You NEED to see Get Out ASAP


Of all the movies to see in 2017, Get Out needs to be at the top of your list. This post is going to be a little more off topic than those that I have written in the past, but this movie was just SO GOOD that I had to write about it.

Get Out, written and directed by Jordan Peele (YES-Jordan Peele of Key and Peele!!! Amazing isn’t it???), is a movie about a young African-American man, Chris Washington, who’s dating a young caucasian woman named Rose Ermitage. The couple are getting ready for a weekend at Rose’s parent’s house and in one of the first conversations of the movie Chris expresses his concern with being her first black boyfriend being introduced to the family. Rose reassures him that there is nothing to worry about and that in fact, her father would have voted for Obama for a third time if he could (which she warns he will definitely bring up to him when they meet, and she’s right he does-but it happens completely out of nowhere and clearly is only said because her dad is trying to prove that he’s not racist while sounding completely not genuine at all). I don’t want to give away the whole movie, but a lot of sh*t goes down when they spend the weekend there and Chris was DEFINITELY right to question her at the very beginning. Again, I don’t want to give away what happens during his weekend at the Armitage’s, but they are definitely 100% racist.
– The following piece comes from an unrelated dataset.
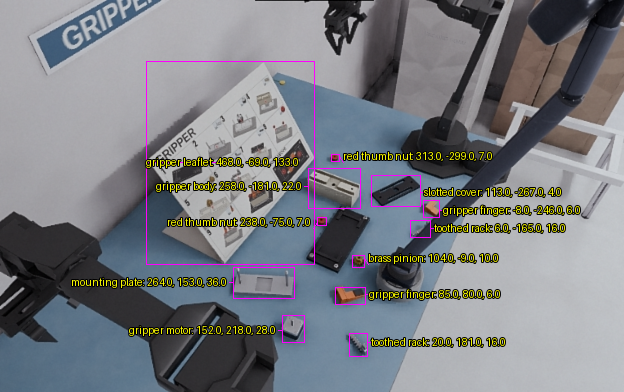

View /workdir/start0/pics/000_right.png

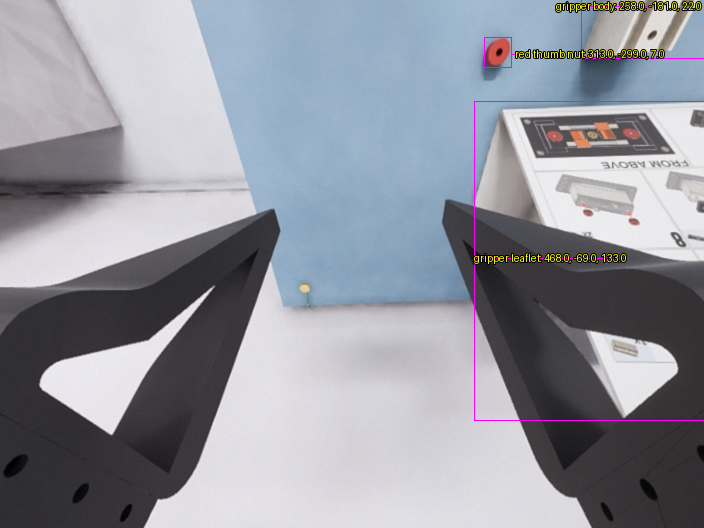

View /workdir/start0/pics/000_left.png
What is so great about this movie is that although it dramatized racism by adding the thrilling element of brainwashing and neurosurgery to add to the elements of horror,  the themes that existed underneath those exaggerations are still issues that African Americans deal with in today’s society. On the way to the Armitage’s remote home in the woods (a remote home in the woods with no neighbors is a red flag if I’ve ever seen one) they hit a deer, which symbolized a lot for the movie’s plot, but when they call the police to report the issue, the officer asks for Chris’s license for absolutely no reason. Rose basically tells the officer to f*ck off because there was no real reason for looking at Chris’s license and the douchey cop listens to her and leaves. You would think this shows that Rose understands that officers are notorious for discriminating against African-Americans, especially African-American men, but really she’s trying to cover up any trace that he was visiting her parent’s home that weekend. This incident aided in the plot in this way, but it also highlighted racism that still exists among the police in the United States.
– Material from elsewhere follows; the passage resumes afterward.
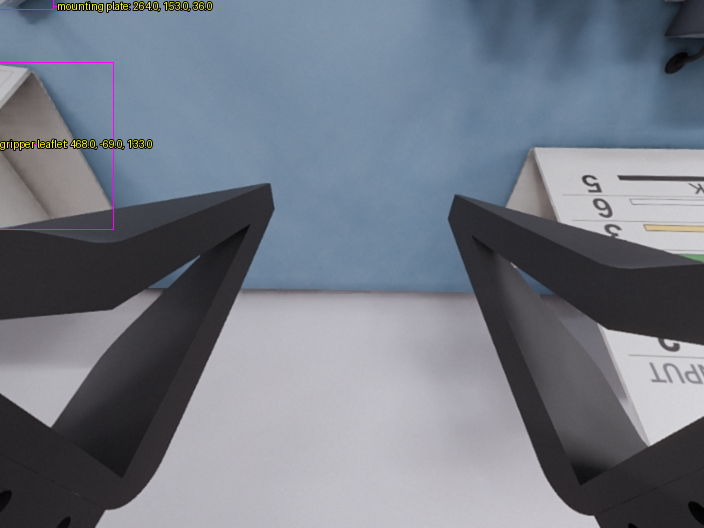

The movie also highlights and makes fun of those white people who are “not racist” but still make such weird and uncomfortable comments about the black community. Chris is thrown into this party with a ton of middle aged to elderly white people and as Rose is going around introducing him to everyone, they are all making such uncomfortable comments about Chris. One woman even asks Rose, right in front of Chris, if it’s true that “blacks do it better” which was completely weird and inappropriate. Another scene has one gentleman exclaiming that black is back in fashion, which is just not something you say. Ever. There are soooo may other examples of this throughout the beginning to middle of the film and listening to it all happen, and watching Chris bite his tongue every time, just showed that people really do say sh*t like this and think it’s okay. This is the other side of racism that people don’t realize exists. Saying that black is black is back in fashion or is trending is talking about how white people LOVE to appropriate black culture (i.e. Kylie Jenner getting cornrows and being praised for it while a black woman having cornrows is being shamed for it and even being denied opportunities because of it). Treating black culture as a trend but then not supporting black lives or advocating for equality is a huge theme among white people and Get Out zeroed in on this theme while contributing to the overall plot of the film.
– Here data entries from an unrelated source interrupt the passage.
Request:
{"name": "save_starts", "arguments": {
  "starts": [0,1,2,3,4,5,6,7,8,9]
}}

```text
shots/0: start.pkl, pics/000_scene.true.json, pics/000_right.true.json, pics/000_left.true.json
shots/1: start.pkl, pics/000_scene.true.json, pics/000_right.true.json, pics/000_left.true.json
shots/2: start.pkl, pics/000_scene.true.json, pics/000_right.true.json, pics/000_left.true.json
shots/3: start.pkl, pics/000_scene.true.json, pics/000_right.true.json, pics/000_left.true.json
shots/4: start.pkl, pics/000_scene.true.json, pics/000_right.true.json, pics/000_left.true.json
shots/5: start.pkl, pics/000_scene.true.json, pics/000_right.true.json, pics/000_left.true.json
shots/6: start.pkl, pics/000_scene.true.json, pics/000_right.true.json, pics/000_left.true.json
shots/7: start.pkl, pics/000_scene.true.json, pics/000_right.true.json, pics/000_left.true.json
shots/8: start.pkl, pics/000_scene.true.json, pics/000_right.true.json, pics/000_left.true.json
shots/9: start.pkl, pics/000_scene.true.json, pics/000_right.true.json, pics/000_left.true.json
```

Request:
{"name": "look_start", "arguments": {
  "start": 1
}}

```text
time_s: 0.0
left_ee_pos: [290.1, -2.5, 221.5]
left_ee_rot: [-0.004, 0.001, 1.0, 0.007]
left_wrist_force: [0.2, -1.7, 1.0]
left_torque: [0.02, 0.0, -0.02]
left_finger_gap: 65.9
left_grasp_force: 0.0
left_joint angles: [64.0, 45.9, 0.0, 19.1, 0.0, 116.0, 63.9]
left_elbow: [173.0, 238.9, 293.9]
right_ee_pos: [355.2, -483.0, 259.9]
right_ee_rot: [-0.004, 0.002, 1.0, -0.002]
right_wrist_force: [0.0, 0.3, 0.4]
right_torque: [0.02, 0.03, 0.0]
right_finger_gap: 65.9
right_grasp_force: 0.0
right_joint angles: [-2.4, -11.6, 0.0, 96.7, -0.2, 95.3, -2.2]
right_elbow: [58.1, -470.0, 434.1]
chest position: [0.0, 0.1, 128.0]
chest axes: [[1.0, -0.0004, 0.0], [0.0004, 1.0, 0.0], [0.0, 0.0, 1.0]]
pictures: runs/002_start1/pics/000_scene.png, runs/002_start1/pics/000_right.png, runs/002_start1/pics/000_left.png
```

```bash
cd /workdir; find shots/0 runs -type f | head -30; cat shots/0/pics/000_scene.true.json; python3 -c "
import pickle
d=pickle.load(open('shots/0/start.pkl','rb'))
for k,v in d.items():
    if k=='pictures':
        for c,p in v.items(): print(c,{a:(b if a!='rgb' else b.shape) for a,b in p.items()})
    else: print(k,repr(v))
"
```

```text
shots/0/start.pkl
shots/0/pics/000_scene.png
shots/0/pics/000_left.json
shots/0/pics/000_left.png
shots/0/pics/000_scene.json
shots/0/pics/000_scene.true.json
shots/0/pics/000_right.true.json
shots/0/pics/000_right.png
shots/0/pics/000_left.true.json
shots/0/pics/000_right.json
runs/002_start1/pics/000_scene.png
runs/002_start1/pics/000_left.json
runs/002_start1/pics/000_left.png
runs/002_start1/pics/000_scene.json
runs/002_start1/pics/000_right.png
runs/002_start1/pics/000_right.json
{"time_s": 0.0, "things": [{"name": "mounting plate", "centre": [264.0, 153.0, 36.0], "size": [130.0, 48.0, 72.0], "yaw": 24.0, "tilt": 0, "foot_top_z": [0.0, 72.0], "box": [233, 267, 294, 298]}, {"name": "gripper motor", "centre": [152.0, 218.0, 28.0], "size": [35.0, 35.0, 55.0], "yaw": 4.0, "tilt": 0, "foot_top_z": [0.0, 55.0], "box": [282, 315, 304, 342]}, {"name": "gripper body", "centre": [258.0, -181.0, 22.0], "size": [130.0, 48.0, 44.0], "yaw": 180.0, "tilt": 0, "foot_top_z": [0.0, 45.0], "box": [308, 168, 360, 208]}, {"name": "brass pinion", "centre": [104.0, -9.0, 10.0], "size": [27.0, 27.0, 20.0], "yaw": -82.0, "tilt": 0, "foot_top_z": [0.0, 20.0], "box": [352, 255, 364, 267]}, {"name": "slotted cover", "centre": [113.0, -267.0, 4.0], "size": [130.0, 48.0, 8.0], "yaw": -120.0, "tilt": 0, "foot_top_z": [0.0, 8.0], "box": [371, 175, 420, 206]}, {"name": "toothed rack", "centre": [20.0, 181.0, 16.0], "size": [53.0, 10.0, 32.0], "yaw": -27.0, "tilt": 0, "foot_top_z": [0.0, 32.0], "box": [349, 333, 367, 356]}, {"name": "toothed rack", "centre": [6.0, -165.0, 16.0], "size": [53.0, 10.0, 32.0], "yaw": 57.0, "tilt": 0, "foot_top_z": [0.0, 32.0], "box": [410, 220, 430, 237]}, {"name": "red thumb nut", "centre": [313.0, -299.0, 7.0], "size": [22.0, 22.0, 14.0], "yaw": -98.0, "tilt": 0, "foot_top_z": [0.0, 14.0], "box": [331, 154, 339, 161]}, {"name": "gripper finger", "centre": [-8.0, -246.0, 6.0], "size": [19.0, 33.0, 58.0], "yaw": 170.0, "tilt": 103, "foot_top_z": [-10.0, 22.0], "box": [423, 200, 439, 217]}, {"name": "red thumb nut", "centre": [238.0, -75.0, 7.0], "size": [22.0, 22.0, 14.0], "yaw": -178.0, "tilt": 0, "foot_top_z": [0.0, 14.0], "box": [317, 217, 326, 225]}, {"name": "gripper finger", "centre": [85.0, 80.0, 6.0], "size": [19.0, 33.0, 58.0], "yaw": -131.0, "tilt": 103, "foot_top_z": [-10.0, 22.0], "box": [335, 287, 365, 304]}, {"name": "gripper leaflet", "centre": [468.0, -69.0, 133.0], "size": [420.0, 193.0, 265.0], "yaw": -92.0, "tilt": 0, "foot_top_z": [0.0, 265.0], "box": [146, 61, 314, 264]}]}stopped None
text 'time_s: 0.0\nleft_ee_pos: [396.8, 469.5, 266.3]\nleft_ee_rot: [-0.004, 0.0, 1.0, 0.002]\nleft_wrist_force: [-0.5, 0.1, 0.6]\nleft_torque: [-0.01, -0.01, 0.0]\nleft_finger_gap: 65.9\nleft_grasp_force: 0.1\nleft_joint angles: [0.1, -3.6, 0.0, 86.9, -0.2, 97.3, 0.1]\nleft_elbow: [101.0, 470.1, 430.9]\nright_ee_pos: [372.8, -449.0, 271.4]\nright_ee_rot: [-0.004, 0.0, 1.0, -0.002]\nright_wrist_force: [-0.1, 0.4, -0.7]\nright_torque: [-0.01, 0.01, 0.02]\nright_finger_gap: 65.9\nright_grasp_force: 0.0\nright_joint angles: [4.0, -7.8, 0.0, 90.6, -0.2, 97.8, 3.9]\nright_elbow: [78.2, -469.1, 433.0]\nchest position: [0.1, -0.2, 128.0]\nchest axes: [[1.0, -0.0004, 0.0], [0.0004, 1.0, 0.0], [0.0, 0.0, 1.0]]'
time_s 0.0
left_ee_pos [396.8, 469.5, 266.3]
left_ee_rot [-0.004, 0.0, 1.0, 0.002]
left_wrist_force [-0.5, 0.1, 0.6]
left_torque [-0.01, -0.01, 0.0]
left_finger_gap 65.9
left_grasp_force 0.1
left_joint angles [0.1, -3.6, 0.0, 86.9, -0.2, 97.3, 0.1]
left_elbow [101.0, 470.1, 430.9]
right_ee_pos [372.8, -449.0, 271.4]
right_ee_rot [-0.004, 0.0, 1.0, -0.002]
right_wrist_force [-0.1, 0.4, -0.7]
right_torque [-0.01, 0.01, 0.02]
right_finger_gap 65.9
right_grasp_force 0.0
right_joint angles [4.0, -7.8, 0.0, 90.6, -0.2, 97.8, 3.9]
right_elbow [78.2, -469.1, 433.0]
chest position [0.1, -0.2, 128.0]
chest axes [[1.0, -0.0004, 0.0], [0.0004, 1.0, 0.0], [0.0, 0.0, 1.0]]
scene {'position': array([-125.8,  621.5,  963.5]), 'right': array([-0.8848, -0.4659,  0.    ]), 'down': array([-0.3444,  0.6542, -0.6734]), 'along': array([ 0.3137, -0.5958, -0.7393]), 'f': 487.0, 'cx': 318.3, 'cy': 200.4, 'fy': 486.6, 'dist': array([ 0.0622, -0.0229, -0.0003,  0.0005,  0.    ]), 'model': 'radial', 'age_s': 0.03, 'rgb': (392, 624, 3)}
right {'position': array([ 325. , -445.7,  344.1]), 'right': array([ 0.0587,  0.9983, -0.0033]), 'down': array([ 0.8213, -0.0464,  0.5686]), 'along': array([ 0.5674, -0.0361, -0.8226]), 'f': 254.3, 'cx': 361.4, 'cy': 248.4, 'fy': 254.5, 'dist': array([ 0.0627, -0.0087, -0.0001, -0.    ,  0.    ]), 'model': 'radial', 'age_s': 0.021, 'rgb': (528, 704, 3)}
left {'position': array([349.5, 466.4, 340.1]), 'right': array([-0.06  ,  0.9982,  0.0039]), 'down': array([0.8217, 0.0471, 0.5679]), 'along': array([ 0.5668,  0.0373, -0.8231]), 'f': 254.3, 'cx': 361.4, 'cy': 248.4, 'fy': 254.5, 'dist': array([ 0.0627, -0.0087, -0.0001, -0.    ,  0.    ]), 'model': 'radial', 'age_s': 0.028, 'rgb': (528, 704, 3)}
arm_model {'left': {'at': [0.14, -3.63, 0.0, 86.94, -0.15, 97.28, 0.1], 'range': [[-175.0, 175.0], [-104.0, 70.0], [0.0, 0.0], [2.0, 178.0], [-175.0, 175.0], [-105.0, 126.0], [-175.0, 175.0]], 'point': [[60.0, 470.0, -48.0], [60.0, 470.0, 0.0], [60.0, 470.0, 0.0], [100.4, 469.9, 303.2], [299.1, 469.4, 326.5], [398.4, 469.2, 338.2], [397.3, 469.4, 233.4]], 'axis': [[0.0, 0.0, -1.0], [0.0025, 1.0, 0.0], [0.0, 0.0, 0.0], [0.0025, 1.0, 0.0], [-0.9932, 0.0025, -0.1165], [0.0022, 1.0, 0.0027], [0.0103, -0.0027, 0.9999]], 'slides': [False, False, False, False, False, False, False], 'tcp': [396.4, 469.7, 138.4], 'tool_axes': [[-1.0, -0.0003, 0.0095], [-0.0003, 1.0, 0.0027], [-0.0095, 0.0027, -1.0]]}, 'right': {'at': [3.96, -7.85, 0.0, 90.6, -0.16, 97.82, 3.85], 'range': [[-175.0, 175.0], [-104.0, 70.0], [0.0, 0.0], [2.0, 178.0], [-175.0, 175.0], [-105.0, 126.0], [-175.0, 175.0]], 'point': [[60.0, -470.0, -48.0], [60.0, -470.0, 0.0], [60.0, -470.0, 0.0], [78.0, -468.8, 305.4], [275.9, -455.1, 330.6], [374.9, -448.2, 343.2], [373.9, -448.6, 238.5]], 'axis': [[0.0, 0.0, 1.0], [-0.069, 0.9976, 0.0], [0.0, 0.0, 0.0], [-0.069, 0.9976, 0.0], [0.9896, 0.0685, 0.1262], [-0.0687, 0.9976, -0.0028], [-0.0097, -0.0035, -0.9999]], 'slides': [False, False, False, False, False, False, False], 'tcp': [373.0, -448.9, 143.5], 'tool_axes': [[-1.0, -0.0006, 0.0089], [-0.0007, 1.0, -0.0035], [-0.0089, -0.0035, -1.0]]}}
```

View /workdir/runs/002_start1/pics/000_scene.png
Basically, this movie recognized the inherent racism that exists among white people through a horror movie plot. This movie didn’t have racism in the form of using derogatory terms or discriminating in a way that is “traditional” racism that most schools teach us. Instead, the movie calls out “nice racism”. This is where white people compliment African Americans on their athleticism and how their culture and “aesthetic” has become “a new trend”. Even though things like this may sound like you’re saying the right thing, it’s deep rooted racism can’t be ignored.

Get Out had so many genius and compelling themes within a plot that was enticing and thrilling. I loved this movie so much that I saw it twice within a week and I plan on seeing it again soon. It is rare, and even non-existent in mainstream films, that there is a black protagonist in a horror/thriller like Get Out and it was amazing to see this movie do so well in its first weekend and reach record highs for box office numbers. I could probably write about all of the other themes and subtle nods at slavery and racism forever, but this would be even longer than it already is. So, if you go to see Get Out, don’t just see it as a horror movie, see it for its amazing underlying themes of racism in America.